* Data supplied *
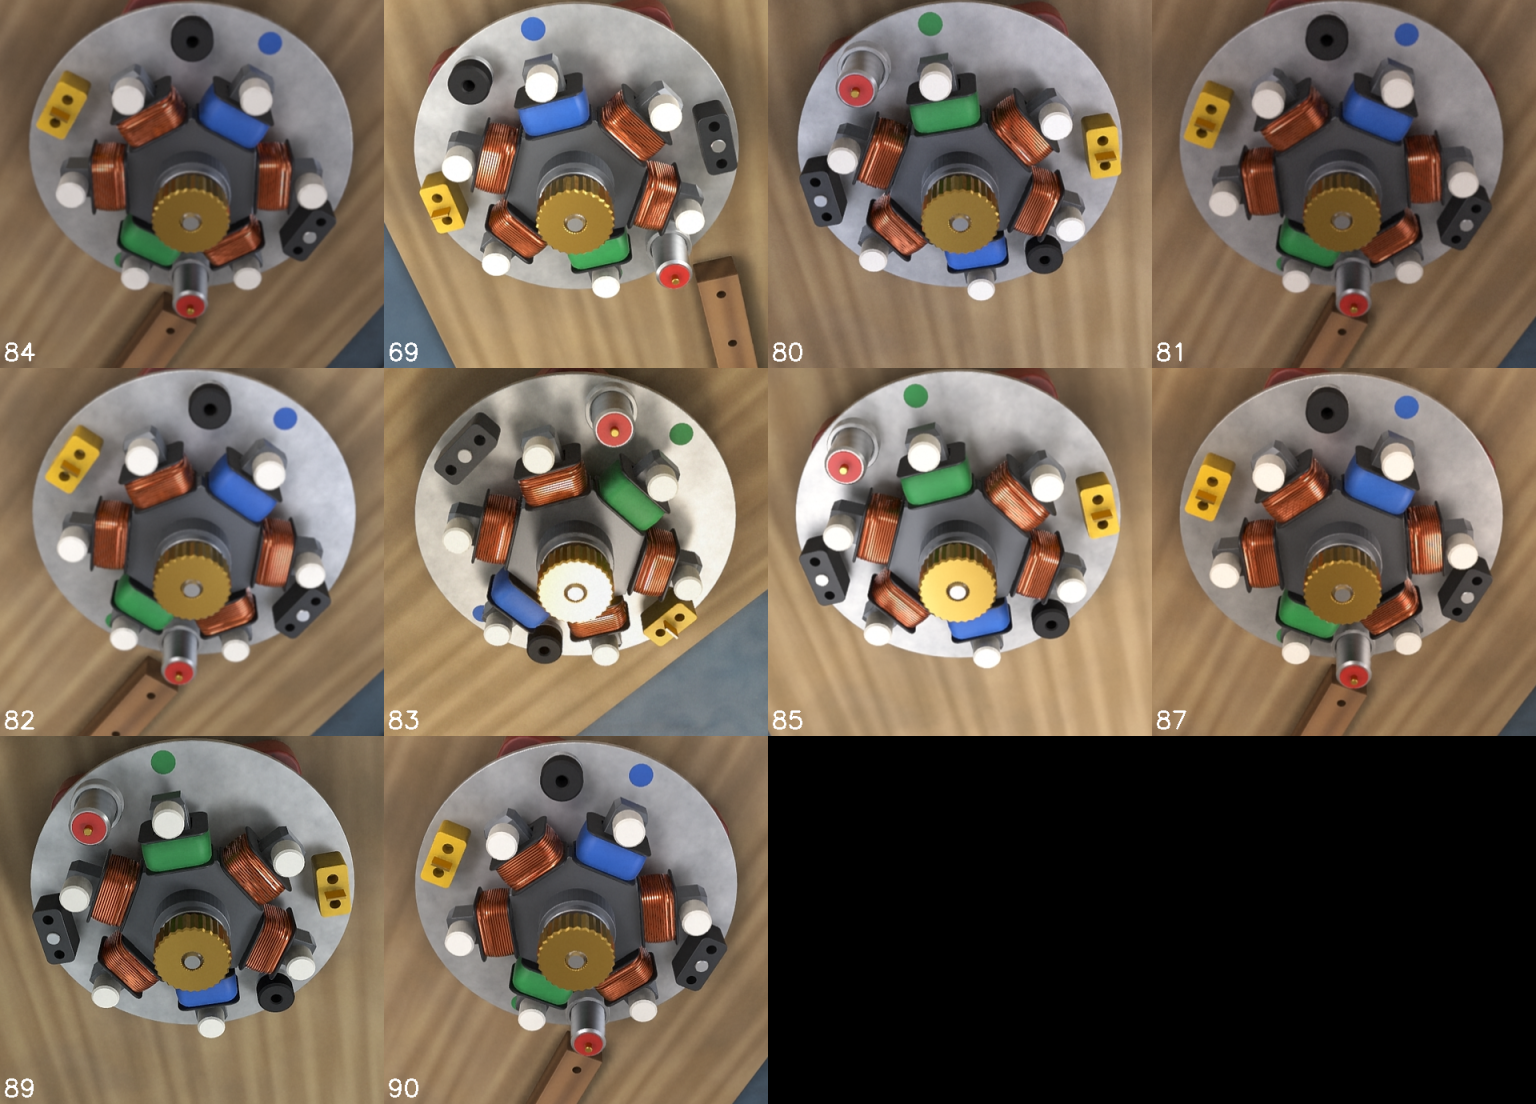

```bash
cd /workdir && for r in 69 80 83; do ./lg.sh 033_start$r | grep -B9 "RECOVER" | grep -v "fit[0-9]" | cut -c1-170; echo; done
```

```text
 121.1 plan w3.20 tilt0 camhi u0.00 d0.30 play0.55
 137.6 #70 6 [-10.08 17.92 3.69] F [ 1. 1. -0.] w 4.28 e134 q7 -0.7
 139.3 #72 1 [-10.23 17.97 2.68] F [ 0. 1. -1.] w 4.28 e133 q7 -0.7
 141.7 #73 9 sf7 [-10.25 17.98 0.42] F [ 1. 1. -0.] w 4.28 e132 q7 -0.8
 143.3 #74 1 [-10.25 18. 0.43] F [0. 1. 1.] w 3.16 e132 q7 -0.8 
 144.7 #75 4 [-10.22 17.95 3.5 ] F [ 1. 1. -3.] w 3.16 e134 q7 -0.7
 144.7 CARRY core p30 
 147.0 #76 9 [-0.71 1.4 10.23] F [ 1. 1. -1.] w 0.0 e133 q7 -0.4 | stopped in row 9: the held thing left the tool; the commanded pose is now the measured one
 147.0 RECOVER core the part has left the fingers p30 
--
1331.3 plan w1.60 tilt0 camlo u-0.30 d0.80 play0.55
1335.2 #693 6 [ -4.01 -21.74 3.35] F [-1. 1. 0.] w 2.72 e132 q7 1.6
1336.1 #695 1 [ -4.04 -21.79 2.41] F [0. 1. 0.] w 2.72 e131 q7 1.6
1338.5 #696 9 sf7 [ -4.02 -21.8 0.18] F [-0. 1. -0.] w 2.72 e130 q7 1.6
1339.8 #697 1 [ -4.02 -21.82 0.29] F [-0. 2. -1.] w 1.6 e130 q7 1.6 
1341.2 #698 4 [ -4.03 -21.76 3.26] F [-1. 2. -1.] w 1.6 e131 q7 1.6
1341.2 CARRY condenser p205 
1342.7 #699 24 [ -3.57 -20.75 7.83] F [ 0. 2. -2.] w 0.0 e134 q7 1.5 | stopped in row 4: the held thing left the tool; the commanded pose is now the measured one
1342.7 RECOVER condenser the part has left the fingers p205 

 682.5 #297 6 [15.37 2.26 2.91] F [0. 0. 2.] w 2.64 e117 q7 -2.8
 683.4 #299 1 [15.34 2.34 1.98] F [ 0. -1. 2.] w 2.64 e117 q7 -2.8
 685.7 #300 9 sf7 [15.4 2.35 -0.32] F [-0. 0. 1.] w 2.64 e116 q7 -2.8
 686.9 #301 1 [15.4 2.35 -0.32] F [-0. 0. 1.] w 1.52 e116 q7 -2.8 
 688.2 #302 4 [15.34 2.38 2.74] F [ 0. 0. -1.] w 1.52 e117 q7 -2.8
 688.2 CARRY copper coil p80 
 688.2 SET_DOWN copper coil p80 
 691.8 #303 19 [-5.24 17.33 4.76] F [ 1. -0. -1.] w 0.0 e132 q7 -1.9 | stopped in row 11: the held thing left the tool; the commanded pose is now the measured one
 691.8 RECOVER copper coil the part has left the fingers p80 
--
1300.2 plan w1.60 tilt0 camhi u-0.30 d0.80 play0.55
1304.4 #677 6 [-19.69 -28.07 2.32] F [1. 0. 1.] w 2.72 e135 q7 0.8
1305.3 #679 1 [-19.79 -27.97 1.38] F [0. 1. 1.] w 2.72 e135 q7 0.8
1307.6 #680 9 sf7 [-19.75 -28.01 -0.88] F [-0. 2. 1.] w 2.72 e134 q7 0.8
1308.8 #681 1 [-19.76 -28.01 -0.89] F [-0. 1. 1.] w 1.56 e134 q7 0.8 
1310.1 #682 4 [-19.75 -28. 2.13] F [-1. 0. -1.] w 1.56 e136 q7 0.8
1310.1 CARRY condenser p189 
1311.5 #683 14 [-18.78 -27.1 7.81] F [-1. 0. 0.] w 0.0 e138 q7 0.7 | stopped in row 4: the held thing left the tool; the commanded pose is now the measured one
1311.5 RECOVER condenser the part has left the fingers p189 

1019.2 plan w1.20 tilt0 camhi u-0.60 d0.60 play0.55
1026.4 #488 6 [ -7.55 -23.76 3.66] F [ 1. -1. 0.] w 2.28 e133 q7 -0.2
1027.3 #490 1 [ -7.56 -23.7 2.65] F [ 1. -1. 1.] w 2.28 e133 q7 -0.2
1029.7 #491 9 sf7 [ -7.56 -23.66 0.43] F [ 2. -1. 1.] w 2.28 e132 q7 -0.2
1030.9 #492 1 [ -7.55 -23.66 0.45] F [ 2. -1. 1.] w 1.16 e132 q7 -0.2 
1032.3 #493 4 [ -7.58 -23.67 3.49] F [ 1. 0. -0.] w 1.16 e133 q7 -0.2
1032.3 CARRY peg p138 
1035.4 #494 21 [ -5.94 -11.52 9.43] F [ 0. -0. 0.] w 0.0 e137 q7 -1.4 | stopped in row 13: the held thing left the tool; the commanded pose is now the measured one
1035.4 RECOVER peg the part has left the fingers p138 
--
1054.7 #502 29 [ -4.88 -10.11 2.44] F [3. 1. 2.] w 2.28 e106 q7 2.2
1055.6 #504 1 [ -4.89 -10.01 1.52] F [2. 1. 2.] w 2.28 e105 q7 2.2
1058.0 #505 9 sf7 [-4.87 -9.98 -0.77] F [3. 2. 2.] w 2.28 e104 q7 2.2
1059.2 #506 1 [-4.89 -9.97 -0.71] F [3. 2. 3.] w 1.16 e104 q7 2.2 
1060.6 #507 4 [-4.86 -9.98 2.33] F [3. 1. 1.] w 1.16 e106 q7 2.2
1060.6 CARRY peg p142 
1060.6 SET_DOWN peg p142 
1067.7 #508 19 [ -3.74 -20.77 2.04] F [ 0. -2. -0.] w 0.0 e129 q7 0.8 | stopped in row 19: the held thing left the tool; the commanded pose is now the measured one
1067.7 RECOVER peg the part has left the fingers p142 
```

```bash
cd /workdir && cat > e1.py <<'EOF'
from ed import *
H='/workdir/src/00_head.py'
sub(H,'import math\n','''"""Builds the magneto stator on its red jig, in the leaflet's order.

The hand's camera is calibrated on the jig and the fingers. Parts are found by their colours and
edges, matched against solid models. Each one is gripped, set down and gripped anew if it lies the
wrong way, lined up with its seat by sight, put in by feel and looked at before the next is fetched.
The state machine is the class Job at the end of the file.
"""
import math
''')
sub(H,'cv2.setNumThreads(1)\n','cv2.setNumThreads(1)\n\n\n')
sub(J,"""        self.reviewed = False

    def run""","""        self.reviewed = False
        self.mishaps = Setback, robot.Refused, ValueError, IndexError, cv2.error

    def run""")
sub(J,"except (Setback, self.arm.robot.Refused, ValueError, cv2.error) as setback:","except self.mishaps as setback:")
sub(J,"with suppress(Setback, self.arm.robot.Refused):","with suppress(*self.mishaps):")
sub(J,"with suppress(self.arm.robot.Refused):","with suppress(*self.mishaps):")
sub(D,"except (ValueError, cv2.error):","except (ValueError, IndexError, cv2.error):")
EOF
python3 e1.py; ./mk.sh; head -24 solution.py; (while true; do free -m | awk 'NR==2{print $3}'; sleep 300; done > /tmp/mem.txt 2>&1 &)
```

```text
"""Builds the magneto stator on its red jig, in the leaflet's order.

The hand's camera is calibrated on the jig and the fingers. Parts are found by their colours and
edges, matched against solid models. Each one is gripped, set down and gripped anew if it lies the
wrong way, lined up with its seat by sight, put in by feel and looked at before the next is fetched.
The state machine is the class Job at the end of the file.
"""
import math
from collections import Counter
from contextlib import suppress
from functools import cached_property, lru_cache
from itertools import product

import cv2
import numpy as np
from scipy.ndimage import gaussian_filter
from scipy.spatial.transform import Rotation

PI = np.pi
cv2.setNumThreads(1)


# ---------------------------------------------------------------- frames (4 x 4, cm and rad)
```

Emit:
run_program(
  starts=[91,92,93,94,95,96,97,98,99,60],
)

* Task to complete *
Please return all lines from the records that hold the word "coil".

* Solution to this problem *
 688.2 CARRY copper coil p80 
 688.2 SET_DOWN copper coil p80 
 691.8 RECOVER copper coil the part has left the fingers p80 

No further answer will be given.